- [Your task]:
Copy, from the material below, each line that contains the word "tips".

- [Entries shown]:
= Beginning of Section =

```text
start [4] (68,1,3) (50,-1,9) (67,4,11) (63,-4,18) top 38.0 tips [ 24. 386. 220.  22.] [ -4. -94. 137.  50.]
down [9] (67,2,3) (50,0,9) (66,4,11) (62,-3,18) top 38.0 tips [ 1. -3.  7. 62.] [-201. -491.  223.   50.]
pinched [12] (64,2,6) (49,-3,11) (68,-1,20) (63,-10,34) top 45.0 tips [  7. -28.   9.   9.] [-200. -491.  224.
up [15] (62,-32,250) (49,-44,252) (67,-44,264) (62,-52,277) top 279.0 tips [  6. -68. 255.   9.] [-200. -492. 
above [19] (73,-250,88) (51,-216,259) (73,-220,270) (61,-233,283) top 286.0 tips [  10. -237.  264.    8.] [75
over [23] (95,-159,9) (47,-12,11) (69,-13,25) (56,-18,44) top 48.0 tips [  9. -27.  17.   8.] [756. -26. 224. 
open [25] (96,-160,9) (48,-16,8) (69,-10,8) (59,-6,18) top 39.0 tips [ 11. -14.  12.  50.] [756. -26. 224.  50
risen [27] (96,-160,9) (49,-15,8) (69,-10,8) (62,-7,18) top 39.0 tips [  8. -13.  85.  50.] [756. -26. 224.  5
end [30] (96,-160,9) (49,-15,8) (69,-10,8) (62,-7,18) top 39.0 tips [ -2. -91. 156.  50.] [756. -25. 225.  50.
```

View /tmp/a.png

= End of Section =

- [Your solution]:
start [4] (68,1,3) (50,-1,9) (67,4,11) (63,-4,18) top 38.0 tips [ 24. 386. 220.  22.] [ -4. -94. 137.  50.]
down [9] (67,2,3) (50,0,9) (66,4,11) (62,-3,18) top 38.0 tips [ 1. -3.  7. 62.] [-201. -491.  223.   50.]
pinched [12] (64,2,6) (49,-3,11) (68,-1,20) (63,-10,34) top 45.0 tips [  7. -28.   9.   9.] [-200. -491.  224.
up [15] (62,-32,250) (49,-44,252) (67,-44,264) (62,-52,277) top 279.0 tips [  6. -68. 255.   9.] [-200. -492. 
above [19] (73,-250,88) (51,-216,259) (73,-220,270) (61,-233,283) top 286.0 tips [  10. -237.  264.    8.] [75
over [23] (95,-159,9) (47,-12,11) (69,-13,25) (56,-18,44) top 48.0 tips [  9. -27.  17.   8.] [756. -26. 224. 
open [25] (96,-160,9) (48,-16,8) (69,-10,8) (59,-6,18) top 39.0 tips [ 11. -14.  12.  50.] [756. -26. 224.  50
risen [27] (96,-160,9) (49,-15,8) (69,-10,8) (62,-7,18) top 39.0 tips [  8. -13.  85.  50.] [756. -26. 224.  5
end [30] (96,-160,9) (49,-15,8) (69,-10,8) (62,-7,18) top 39.0 tips [ -2. -91. 156.  50.] [756. -25. 225.  50.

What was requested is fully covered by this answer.